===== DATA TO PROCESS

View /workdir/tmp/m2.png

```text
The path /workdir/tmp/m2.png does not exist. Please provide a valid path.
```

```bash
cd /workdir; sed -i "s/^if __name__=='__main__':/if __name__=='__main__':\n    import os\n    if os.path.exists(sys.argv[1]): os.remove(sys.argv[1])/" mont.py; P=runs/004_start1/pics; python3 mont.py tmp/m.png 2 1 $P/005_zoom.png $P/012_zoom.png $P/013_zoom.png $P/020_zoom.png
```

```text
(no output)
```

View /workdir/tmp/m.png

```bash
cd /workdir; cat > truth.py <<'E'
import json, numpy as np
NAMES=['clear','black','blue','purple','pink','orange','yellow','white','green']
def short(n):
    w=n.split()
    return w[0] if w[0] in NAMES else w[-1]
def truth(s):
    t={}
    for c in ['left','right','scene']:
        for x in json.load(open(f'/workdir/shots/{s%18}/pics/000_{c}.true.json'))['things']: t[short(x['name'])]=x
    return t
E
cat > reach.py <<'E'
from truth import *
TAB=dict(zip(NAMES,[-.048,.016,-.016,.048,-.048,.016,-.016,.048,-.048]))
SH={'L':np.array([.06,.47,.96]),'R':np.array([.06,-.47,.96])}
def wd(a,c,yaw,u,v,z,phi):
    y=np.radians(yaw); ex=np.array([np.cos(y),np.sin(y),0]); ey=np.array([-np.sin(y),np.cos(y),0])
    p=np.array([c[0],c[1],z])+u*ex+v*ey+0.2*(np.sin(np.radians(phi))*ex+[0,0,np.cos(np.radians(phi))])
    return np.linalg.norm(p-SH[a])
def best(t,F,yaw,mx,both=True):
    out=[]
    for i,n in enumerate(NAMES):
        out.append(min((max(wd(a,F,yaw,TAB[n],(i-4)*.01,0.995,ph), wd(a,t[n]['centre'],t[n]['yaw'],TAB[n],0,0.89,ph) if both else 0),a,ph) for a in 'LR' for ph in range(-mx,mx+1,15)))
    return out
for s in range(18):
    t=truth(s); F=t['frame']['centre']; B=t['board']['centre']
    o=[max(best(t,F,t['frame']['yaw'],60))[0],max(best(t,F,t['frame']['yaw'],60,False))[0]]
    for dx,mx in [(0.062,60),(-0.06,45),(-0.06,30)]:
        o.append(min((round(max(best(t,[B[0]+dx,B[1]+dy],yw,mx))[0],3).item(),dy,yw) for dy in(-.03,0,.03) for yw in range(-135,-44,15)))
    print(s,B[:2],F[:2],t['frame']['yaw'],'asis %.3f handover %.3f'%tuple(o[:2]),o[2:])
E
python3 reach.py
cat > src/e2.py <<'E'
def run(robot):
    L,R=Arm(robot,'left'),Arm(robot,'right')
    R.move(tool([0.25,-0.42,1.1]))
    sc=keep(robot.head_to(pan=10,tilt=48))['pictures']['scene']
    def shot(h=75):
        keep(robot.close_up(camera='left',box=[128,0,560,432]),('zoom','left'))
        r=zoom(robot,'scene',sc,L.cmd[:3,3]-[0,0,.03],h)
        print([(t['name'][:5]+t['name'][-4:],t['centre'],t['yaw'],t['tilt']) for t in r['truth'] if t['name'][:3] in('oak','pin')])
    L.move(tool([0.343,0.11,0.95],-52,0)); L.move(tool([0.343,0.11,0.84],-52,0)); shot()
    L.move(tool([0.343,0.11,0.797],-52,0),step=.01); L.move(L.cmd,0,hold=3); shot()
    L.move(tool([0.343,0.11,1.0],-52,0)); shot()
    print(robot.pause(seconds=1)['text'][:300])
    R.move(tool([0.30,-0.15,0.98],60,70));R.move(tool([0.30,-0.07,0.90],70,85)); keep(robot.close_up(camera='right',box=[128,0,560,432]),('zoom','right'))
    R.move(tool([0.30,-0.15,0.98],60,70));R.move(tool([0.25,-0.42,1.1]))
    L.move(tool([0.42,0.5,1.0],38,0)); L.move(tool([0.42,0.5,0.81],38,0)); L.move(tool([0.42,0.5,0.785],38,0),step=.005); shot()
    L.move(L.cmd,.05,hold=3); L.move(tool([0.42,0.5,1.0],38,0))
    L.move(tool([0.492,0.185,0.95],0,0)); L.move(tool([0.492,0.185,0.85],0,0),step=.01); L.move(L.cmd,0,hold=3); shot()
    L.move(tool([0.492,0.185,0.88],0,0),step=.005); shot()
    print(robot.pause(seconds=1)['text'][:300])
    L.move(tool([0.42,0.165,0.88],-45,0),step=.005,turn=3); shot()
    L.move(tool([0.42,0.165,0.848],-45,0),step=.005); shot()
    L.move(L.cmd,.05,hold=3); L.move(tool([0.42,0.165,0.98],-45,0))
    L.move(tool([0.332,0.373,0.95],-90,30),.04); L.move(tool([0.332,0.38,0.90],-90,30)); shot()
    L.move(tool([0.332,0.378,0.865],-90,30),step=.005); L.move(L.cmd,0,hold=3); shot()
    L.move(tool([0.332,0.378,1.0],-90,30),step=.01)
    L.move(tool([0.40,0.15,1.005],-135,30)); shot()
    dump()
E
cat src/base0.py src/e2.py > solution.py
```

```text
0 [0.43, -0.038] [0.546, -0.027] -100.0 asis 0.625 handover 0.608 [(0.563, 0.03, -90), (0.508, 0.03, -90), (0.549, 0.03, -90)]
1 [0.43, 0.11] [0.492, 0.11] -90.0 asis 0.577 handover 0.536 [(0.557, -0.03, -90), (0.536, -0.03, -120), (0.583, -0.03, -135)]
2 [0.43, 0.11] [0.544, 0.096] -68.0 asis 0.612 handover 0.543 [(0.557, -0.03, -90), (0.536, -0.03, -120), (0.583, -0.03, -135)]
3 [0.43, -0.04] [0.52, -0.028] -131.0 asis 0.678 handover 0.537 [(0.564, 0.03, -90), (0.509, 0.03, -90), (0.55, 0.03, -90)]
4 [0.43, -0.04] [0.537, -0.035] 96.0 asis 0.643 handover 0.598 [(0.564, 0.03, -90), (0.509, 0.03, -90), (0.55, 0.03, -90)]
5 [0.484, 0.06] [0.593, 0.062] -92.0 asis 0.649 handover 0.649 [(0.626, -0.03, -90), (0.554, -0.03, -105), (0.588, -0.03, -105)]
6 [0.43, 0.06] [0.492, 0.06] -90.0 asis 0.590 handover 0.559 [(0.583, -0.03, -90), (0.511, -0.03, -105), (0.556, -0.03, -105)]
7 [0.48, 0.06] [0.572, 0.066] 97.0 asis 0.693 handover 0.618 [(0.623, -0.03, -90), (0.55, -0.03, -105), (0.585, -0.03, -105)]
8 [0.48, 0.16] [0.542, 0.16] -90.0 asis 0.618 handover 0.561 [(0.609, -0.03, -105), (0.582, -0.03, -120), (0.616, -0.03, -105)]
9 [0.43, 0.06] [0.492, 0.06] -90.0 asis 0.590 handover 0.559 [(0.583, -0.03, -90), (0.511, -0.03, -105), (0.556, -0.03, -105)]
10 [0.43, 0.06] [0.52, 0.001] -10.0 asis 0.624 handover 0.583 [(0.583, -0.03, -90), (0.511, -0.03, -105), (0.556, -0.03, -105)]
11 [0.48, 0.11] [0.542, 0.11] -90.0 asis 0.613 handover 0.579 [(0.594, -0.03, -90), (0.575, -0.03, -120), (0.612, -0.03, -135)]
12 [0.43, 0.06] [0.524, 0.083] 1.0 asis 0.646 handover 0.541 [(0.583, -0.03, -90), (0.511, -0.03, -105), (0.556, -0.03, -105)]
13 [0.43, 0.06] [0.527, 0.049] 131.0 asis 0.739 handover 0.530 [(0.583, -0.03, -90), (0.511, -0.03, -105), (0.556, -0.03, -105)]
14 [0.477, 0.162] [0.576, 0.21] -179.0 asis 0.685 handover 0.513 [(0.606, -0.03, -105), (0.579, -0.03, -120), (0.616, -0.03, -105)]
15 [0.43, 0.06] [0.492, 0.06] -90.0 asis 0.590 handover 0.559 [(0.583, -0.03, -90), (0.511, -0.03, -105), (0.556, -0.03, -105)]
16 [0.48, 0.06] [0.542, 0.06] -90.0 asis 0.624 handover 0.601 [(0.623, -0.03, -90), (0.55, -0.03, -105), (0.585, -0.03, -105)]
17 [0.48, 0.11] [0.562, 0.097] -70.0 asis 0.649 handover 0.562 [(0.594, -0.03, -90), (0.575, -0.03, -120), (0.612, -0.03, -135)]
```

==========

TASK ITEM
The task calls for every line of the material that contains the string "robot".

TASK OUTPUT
def run(robot):
    L,R=Arm(robot,'left'),Arm(robot,'right')
    sc=keep(robot.head_to(pan=10,tilt=48))['pictures']['scene']
        keep(robot.close_up(camera='left',box=[128,0,560,432]),('zoom','left'))
        r=zoom(robot,'scene',sc,L.cmd[:3,3]-[0,0,.03],h)
    print(robot.pause(seconds=1)['text'][:300])
    R.move(tool([0.30,-0.15,0.98],60,70));R.move(tool([0.30,-0.07,0.90],70,85)); keep(robot.close_up(camera='right',box=[128,0,560,432]),('zoom','right'))
    print(robot.pause(seconds=1)['text'][:300])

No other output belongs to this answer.